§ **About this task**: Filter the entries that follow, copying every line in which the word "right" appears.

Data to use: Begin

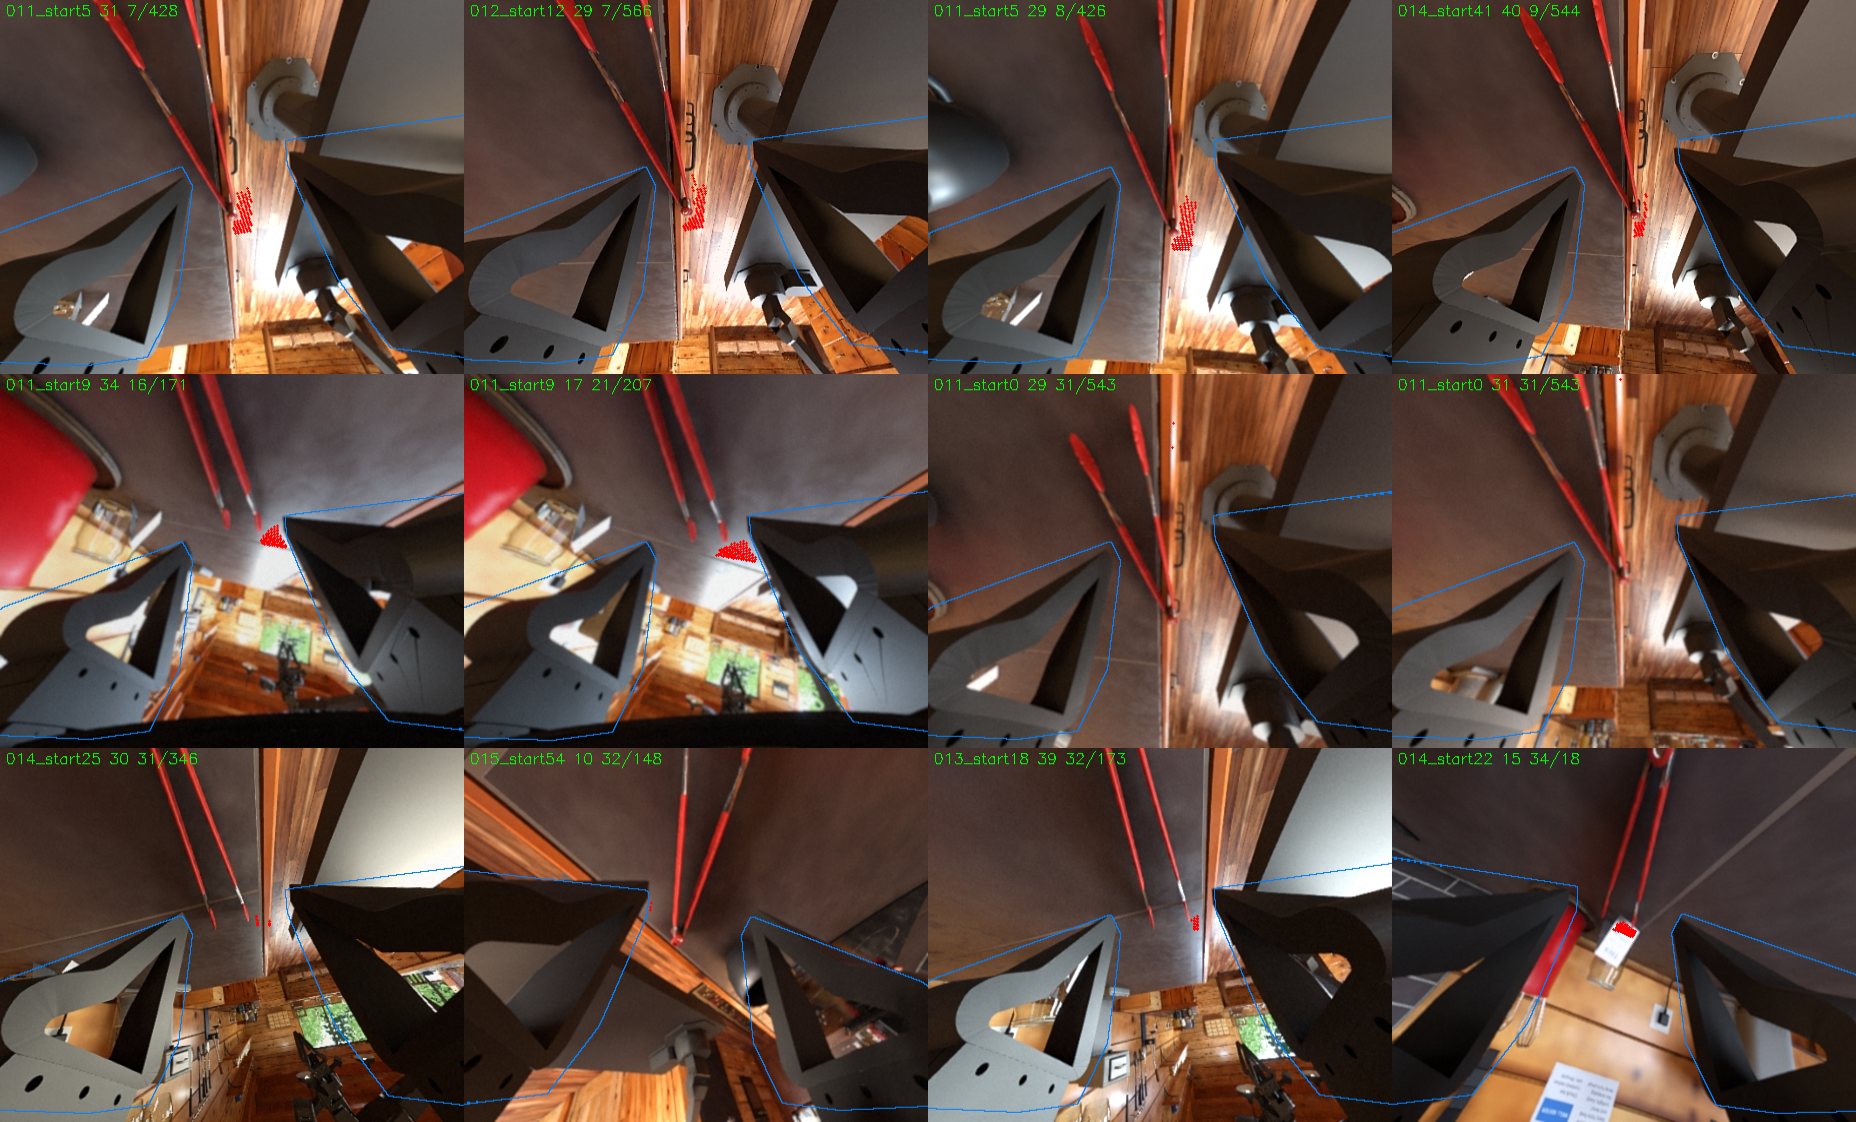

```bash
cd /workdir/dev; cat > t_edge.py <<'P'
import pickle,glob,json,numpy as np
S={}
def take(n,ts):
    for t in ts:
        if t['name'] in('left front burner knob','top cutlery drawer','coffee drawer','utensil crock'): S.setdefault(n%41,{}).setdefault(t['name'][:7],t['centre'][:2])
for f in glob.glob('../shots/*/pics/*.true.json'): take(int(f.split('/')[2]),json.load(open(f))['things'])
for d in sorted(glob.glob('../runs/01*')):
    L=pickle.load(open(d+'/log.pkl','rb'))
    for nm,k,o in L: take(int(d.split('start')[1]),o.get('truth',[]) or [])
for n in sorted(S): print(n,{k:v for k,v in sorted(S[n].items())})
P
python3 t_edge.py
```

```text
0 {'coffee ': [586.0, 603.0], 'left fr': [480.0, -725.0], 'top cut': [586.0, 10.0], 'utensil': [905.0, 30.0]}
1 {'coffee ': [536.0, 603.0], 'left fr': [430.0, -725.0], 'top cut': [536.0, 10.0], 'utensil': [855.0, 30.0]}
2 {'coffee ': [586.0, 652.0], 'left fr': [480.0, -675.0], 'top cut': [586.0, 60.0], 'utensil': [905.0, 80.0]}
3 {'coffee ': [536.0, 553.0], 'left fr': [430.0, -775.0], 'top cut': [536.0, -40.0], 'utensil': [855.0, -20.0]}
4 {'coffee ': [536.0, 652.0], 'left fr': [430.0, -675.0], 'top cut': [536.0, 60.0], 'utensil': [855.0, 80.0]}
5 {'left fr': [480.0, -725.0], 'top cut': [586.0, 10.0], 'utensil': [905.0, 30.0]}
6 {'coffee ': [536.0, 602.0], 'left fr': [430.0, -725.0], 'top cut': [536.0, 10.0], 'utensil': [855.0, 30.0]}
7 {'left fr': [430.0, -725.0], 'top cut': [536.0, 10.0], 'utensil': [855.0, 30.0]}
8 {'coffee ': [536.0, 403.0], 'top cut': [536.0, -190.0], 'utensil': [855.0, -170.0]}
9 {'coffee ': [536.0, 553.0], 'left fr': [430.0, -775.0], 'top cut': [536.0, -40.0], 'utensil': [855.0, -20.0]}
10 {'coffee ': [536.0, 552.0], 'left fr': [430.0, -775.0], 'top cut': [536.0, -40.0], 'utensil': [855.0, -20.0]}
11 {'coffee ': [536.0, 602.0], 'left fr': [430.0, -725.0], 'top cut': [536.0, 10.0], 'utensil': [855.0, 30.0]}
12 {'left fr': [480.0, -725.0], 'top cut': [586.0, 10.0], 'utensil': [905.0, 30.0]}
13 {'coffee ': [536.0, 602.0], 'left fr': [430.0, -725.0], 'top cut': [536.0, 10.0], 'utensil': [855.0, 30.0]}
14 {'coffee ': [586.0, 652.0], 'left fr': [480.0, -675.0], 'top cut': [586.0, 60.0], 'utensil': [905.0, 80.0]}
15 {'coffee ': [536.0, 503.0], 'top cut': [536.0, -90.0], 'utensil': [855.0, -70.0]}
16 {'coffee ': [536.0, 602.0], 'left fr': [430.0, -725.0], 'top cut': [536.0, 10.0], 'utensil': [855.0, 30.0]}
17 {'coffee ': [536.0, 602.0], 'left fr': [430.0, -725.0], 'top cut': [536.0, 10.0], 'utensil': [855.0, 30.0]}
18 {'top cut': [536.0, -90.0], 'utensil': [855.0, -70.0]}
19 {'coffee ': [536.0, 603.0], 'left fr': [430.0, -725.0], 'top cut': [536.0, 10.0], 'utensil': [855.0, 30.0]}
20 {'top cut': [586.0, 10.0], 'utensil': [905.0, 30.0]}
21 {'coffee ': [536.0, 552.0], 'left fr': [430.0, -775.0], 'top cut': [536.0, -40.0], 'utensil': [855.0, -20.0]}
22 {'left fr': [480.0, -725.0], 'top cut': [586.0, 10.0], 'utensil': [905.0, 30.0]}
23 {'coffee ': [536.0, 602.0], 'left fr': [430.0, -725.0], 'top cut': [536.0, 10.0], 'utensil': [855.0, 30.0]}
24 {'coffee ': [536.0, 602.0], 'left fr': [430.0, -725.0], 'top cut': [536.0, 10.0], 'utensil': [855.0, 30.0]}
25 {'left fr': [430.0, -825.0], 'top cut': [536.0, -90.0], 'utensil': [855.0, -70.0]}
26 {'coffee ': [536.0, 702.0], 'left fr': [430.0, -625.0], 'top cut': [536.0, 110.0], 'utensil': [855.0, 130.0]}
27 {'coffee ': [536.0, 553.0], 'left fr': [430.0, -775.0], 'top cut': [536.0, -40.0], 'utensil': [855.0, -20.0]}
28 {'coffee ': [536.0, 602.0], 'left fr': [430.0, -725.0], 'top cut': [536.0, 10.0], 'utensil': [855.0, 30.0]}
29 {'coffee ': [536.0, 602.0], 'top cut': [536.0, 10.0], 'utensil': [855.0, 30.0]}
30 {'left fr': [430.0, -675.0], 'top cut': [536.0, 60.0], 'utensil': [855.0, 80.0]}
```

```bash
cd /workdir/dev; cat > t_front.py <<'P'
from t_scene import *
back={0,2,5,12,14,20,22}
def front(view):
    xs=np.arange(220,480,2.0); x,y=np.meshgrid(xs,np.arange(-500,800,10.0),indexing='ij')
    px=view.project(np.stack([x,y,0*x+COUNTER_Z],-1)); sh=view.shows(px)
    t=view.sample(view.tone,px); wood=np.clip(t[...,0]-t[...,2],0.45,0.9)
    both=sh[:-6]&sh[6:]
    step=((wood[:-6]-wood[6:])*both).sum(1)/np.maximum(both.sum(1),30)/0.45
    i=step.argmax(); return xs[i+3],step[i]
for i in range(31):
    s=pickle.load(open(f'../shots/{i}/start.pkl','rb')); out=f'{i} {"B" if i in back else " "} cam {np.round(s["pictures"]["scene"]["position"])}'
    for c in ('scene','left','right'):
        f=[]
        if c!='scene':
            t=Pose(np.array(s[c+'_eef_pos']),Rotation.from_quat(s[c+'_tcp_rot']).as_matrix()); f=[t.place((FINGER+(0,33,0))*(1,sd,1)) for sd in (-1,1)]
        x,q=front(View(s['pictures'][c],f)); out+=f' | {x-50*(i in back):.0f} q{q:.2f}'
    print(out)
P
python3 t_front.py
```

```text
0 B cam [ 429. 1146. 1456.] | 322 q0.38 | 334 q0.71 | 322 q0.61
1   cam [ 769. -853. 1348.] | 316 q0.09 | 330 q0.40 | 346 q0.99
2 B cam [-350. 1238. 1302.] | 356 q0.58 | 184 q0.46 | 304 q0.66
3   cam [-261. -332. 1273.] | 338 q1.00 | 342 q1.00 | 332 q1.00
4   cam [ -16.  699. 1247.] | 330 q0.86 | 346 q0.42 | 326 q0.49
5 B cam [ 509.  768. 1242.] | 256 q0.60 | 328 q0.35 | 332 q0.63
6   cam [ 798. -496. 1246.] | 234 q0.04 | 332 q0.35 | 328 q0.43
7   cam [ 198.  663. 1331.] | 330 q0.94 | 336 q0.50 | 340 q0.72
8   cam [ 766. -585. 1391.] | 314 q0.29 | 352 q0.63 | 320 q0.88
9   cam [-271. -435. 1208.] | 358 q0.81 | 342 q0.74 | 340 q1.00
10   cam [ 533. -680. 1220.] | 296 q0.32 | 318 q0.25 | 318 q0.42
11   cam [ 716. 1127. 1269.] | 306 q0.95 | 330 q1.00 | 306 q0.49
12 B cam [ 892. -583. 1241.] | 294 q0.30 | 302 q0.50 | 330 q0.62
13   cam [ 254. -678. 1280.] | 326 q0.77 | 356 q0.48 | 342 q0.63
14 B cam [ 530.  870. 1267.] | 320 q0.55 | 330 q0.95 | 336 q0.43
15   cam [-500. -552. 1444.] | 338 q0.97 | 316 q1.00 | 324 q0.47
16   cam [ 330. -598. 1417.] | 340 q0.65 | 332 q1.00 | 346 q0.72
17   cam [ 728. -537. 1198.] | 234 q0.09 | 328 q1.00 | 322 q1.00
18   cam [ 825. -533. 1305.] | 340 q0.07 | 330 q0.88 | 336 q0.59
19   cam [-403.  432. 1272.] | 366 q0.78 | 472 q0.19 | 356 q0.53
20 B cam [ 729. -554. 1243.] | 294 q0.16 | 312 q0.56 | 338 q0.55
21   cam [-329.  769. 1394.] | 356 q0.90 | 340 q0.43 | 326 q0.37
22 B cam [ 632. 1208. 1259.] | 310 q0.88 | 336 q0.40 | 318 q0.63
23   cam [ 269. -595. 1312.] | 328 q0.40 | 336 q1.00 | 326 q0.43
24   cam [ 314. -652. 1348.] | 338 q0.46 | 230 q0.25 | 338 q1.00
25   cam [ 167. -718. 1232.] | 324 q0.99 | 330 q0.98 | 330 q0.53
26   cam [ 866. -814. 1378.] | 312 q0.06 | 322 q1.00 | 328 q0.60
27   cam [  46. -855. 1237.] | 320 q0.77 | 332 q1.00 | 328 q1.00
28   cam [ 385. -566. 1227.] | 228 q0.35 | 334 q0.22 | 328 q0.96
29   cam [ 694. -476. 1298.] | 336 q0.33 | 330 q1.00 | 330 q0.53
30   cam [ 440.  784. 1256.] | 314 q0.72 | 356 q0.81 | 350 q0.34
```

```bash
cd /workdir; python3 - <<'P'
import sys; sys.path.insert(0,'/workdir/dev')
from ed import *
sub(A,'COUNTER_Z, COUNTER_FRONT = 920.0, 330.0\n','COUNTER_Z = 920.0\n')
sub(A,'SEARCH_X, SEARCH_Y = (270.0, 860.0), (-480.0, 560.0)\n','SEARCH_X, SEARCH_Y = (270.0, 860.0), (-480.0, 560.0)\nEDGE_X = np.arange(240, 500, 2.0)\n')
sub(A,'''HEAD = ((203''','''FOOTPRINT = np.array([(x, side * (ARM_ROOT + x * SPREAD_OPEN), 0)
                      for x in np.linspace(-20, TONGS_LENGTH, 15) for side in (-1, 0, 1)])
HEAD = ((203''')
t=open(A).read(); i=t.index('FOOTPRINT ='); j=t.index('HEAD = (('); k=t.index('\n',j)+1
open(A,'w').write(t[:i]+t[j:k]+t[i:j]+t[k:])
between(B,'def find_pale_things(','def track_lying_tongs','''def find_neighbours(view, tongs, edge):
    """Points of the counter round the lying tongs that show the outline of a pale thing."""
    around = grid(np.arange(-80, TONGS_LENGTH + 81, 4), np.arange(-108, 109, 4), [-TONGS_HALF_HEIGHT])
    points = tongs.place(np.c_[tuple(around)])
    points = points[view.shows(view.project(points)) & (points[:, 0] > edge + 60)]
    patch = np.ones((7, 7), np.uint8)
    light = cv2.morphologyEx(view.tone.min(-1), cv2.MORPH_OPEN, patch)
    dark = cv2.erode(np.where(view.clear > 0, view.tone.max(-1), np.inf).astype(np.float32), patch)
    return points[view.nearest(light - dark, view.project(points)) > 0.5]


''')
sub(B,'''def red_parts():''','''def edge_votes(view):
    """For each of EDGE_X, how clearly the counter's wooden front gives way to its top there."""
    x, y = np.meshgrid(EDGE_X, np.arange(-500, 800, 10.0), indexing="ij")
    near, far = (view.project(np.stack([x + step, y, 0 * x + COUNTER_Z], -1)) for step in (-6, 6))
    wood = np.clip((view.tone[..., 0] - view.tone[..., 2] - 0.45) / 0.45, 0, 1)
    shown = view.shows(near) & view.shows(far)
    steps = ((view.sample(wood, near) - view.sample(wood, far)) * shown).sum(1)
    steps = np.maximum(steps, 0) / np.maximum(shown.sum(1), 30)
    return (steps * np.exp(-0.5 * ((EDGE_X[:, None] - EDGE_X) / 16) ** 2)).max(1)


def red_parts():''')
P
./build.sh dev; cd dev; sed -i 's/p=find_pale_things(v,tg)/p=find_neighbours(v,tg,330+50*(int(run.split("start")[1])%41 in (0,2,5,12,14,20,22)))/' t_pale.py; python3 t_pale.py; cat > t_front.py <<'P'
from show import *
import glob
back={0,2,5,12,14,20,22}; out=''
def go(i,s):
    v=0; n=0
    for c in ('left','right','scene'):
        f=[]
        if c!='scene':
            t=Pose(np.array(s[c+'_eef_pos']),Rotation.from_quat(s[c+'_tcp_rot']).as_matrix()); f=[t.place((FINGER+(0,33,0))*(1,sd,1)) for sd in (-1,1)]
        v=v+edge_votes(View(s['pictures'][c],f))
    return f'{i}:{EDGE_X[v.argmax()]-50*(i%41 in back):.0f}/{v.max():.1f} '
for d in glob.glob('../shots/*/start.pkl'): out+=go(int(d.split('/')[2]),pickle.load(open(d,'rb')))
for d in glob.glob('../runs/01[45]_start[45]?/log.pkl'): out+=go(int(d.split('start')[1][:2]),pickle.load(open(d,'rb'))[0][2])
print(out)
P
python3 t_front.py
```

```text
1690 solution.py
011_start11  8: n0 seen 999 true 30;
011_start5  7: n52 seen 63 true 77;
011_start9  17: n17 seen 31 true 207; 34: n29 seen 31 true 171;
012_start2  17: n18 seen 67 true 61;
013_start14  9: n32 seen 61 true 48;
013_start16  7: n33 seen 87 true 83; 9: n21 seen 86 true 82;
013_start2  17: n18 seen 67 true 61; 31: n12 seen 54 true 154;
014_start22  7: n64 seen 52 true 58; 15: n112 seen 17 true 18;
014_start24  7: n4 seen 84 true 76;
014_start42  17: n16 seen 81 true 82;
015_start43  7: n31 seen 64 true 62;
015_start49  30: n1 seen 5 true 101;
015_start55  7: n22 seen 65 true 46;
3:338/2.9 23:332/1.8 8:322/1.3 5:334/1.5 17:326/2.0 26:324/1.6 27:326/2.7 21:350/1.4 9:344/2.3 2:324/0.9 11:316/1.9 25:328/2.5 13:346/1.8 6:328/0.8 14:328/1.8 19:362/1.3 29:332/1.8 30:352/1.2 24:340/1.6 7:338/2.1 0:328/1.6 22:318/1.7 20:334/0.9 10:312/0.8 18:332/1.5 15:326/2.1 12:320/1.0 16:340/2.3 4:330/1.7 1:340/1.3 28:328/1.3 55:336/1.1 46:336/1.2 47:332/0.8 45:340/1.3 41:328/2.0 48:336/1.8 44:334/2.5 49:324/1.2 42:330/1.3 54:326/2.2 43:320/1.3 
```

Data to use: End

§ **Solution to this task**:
    for c in ('scene','left','right'):
    for c in ('left','right','scene'):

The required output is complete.